4.2. L'accompagnement Des Équipes

Pour transformer ce climat, les équipes adoptent un fonctionnement tout-à-fait particulier. Elles se réunissent avec l'accompagnateur, une heure toutes les semaines, pour mettre en commun les informations recueillies. De plus, l'accompagnateur procède à des enquêtes sociométriques, pour dégager une photographie des relations affectives dans la classe et dans le collège. Enfin, il procède lui-même à ‘de "petites enquêtes personnelles au cours desquelles chaque élève est invité à écrire sur une feuille anonyme ce qui ne va pas, sur ce qui rend la vie au collège difficile."’ (Piloz, 1985). Une fois ce constat fait, les élèves sont regroupés par petits groupes d'entraide à propos de leur travail scolaire. D'autre part, sont institutés des groupes de discussion qui réunissent quelques élèves à propos du fonctionnement de la classe, un groupe pouvant faire appel à l'un ou l'autre professeur sur un sujet particulier dont il veut discuter avec lui. Enfin les élèves se réunissent également directement avec l'accompagnateur, sans les professeurs, pour aborder certains problèmes relationnels, sous un autre angle.

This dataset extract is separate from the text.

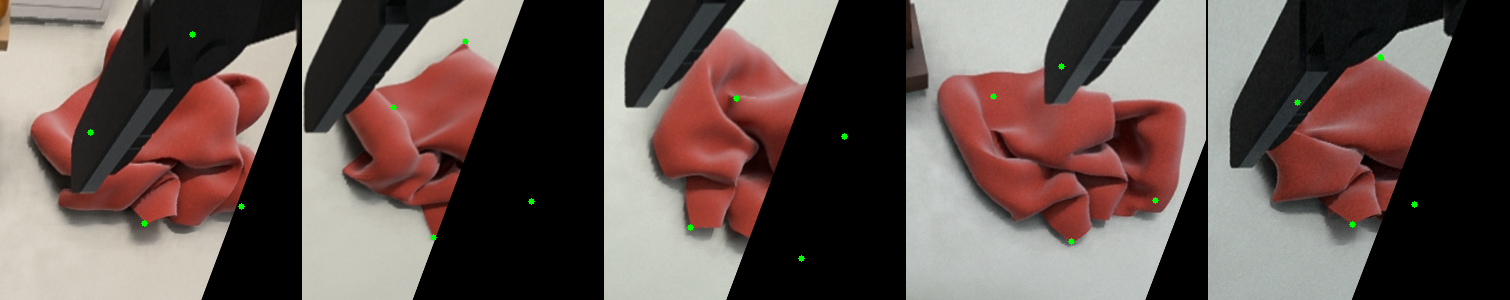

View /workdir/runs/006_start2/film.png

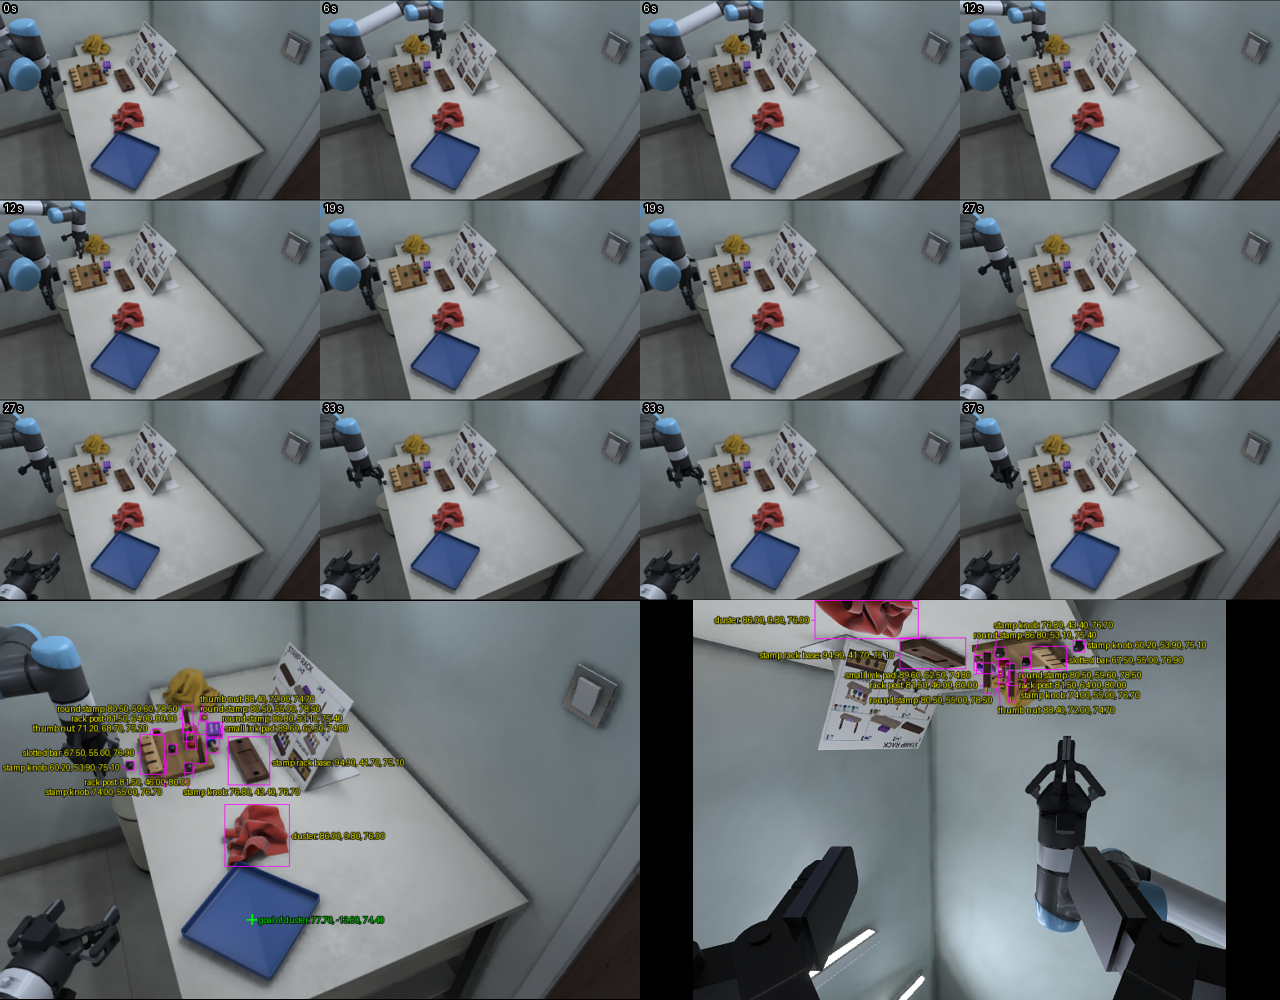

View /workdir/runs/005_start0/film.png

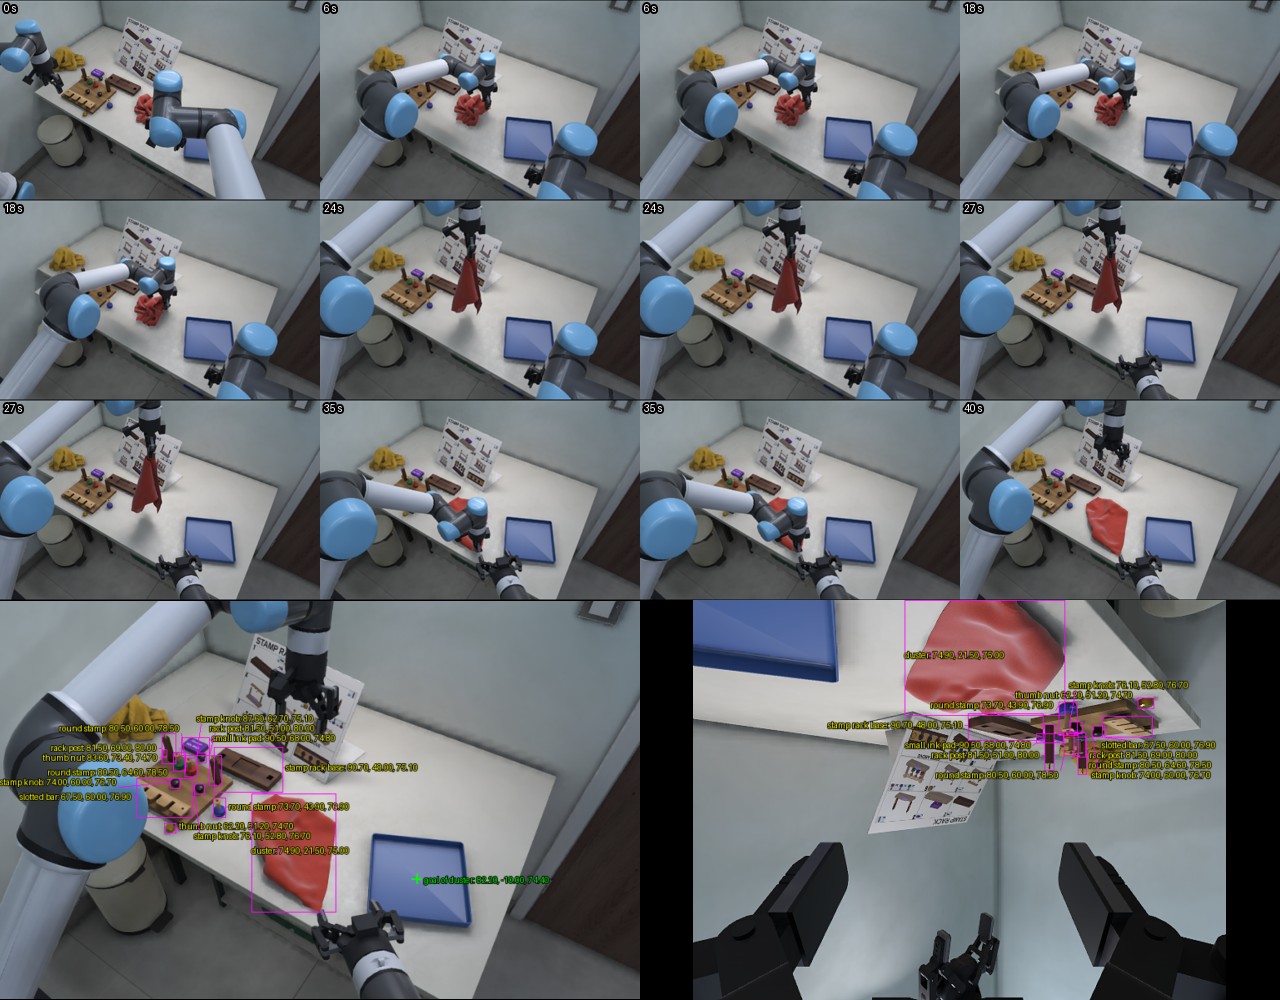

L'un des "accompagnateurs" estime que cet accompagnement d'équipe remplit quatre fonctions103. La première est de faciliter les relations à l'intérieur du groupe des enseignants, pour créer un climat favorable au travail et instaurer de meilleures relations avec les élèves. La deuxième fonction est d'aider à l'auto-analyse du groupe par lui-même, en lui fournissant des outils, ou en créant des situations où cette analyse va pouvoir se développer, ce qui peut conduire l'équipe à formuler des besoins de formation, auxquels l'accompagnateur devra répondre en trouvant les formateurs convenables. La troisième fonction consiste à aider les enseignants à travailler sur la didactique de leur discipline, dans le but d'améliorer les résultats scolaires. Enfin, la quatrième fonction est d'aider les enseignants à mieux vivre, pas seulement au sein de l'équipe, mais dans l'ensemble de l'établissement, afin d'améliorer le fonctionnement de celui-ci.

Dès cette époque, et alors que ce type de formation constitue une innovation, dans le cadre de l'éducation nationale, les formateurs pointent déjà les principales difficultés rencontrées par les membres des équipes. Tout d'abord, à l'occasion de ce travail, les enseignants découvrent "les mots" des élèves, leur culture, qui est fort différente de la leur, et cela remet en cause leur manière d'appréhender l'enseignement, leur donnant l'impression d'avoir à ‘"renoncer à quelque chose"’. Les membres des équipes rencontrent une autre difficulté, avec les autres enseignants de l'établissement, qui redoutent que l'équipe prenne les décisions à leur place, exerçant ainsi une ‘"certaine forme de terrorisme"’ dans l'établissement. Enfin, une dernière difficulté apparaît, pour les enseignants eux-mêmes, une tendance à se mettre à l'abri dans l'équipe, qui serait un ‘"endroit où on se sent en sécurité"’, alors qu'on attendait d'eux, au contraire, une certaine prise de risque.

Notes
103.

Ce qui suit est une synthèse de l'enregistrement d'une émission de France-Culture, La concertation interdisciplinaire, 1985.